I found another class that was a fusion of yoga and Pilates and while there was no meditation aspect of this class, I loved the way the instructor combined Pilates, which I had never stopped practicing, with my new found love of the Asanas.


It took two full years, but I finally felt good again. I was a healthy weight, I had a regular fitness regime. I realized that when I ran, I was in a very meditative state. I had started practicing Hatha yoga. I was smiling and laughing. I also had a plan for when I left England in a couple of months, and I was glad to be leaving in a place of peace rather than running from a place of fear and/or anger.

What became clear over those two years was that I had not just been suffering from a break-up. I had suffered them before.
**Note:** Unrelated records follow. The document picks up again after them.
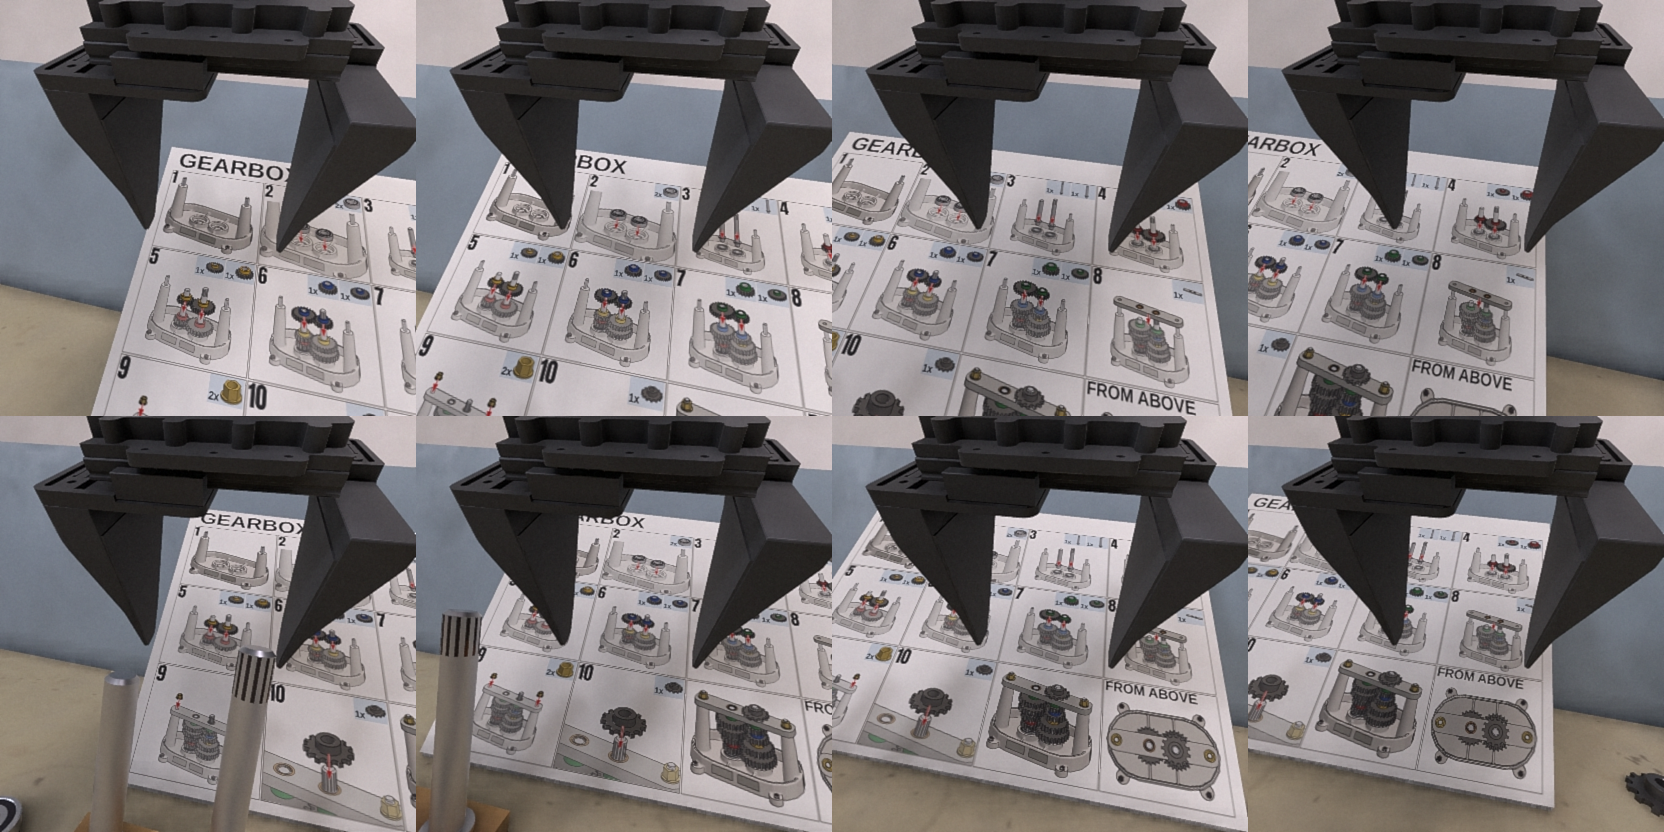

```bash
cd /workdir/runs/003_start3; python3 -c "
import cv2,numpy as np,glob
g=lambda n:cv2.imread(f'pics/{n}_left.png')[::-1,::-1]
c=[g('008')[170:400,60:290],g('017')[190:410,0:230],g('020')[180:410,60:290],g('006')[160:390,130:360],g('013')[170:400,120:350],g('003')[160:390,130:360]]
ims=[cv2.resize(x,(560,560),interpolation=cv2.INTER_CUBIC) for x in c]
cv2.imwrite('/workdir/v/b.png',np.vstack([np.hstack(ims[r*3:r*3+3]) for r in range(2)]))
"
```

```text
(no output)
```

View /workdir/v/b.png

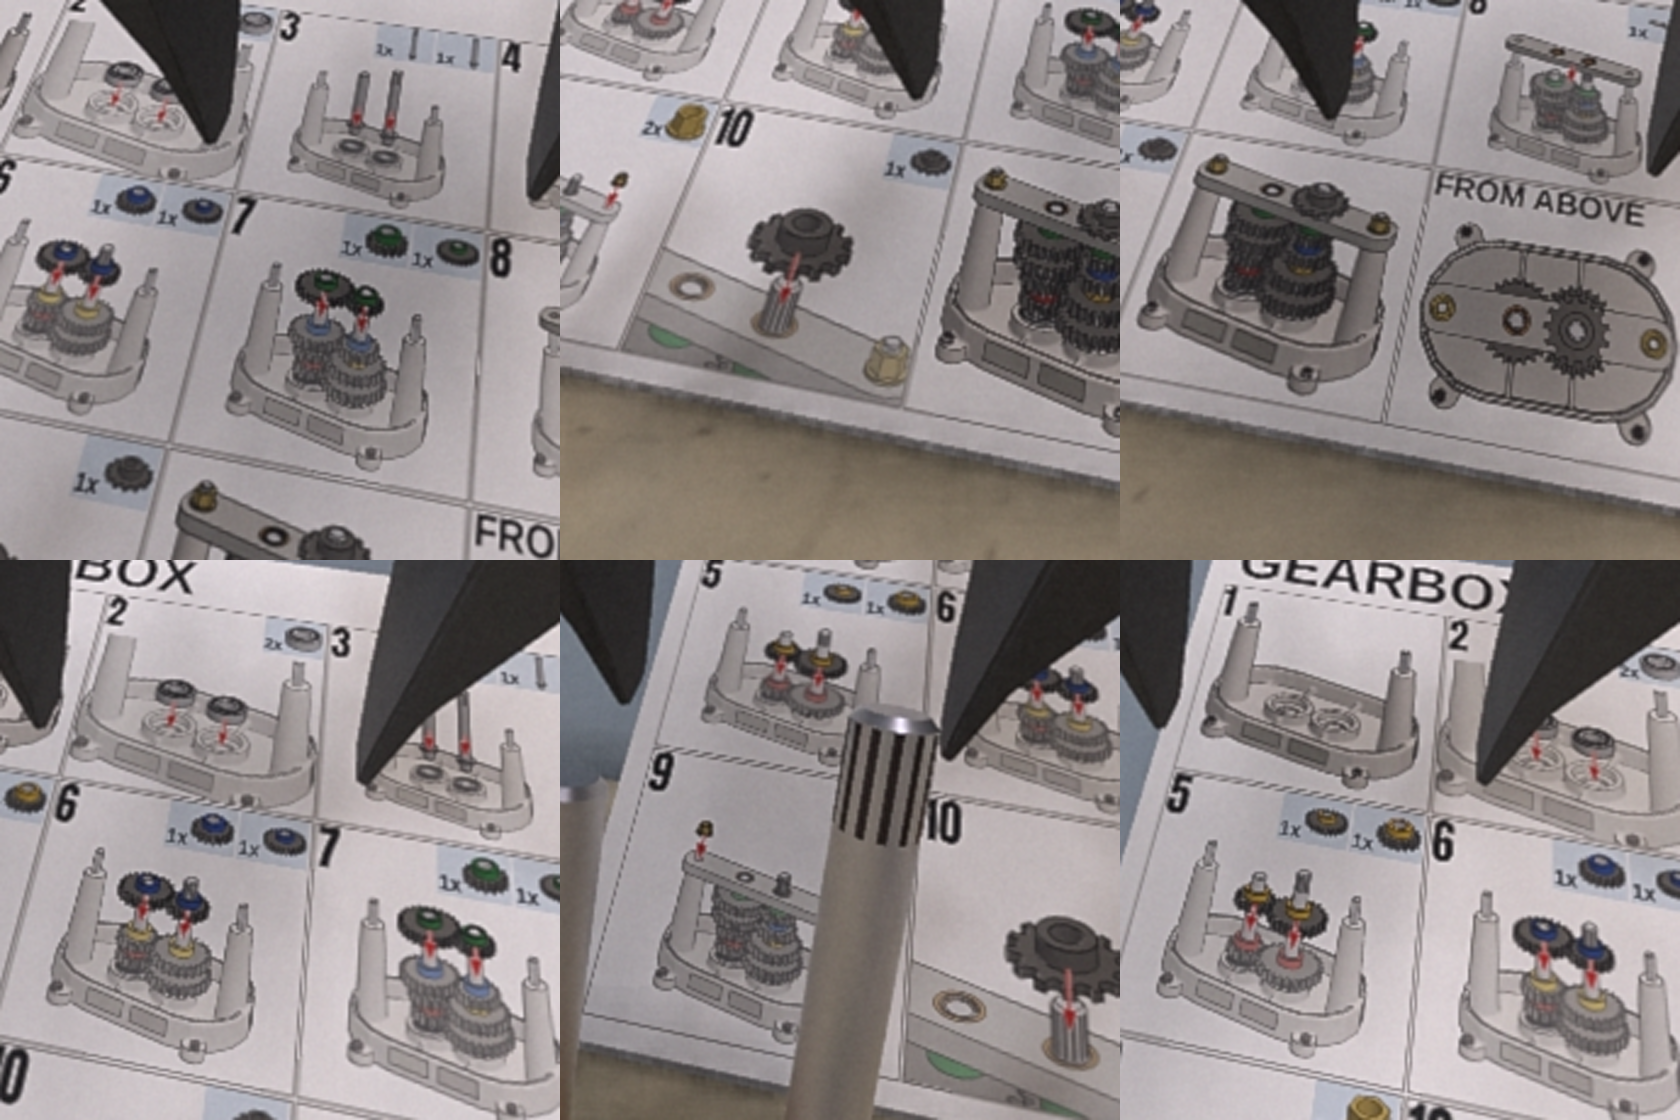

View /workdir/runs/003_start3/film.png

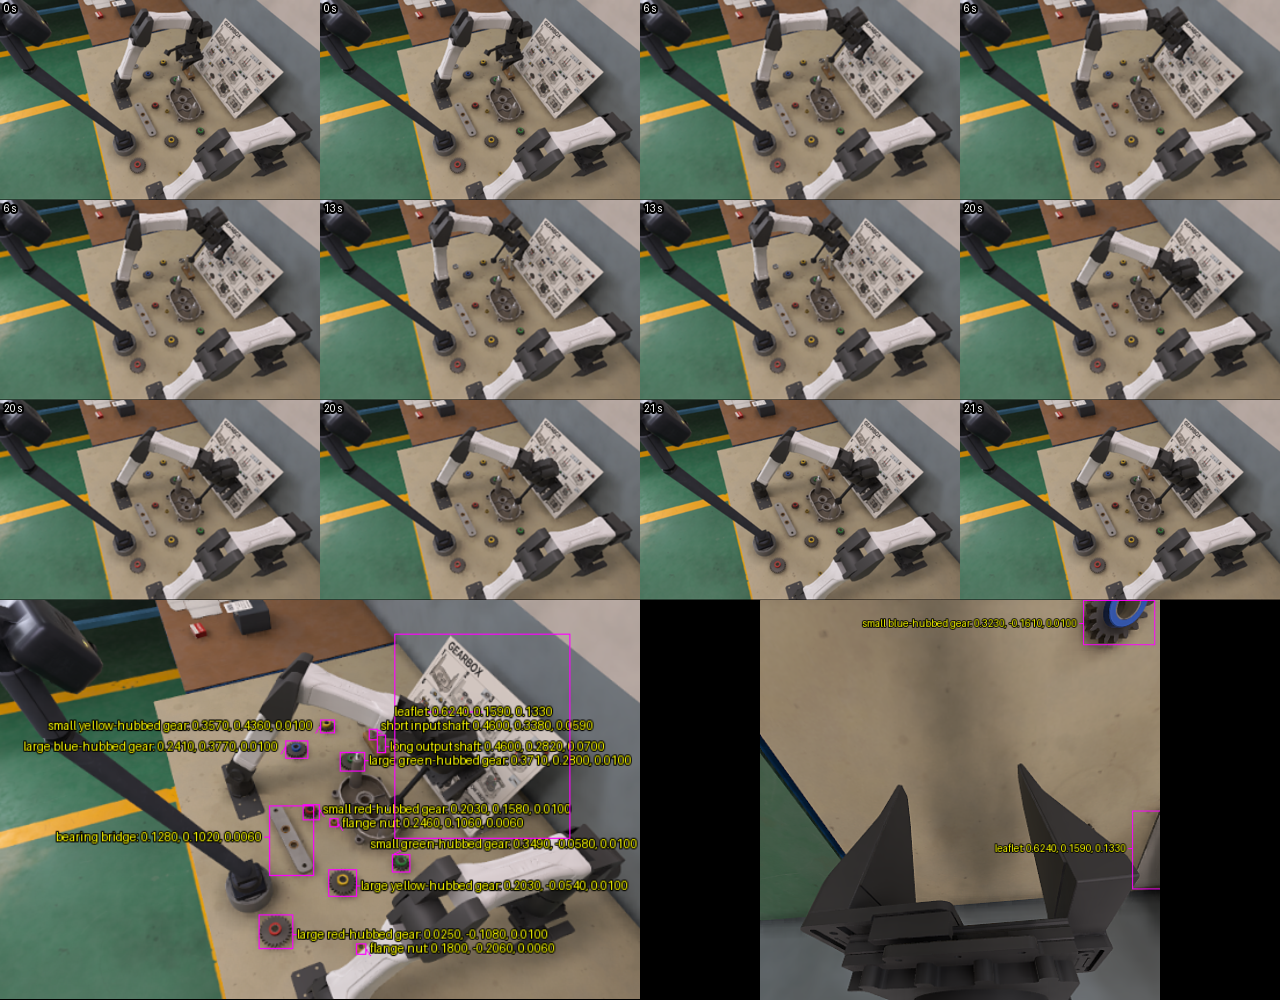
My heart had been broken, but more than that, my soul had been crushed, my confidence shattered, my self-worth obliterated, my ability to trust and to love lost.

I had to forgive myself.

I had been so angry for allowing myself to be physically abused by one man and emotionally abused by another that I didn’t even know who I was anymore. I didn’t think I deserved love because I felt so much shame. During those two years, I tried to date, but I just wasn’t ready. I never went on more than one or two dates and sex was a non-starter. I didn’t want anyone to touch me. The few times I tried to be intimate with a man, it ended badly, awkwardly and usually with me in tears. I still needed to heal myself. I had to be whole before I could give of myself to someone else. I had to learn to love me first.

Yoga has given me toned arms, sure, but more than that, it gave me a chance to be happy and to be whole and just maybe to find someone to whom to give all this love I have in my heart. I felt like the butterfly in me was born, and she was ready to continue exploring the world around her as she was meant to do. What is meant to be will be.

I came out of the place of darkness, and I felt the warmth of light on my soul.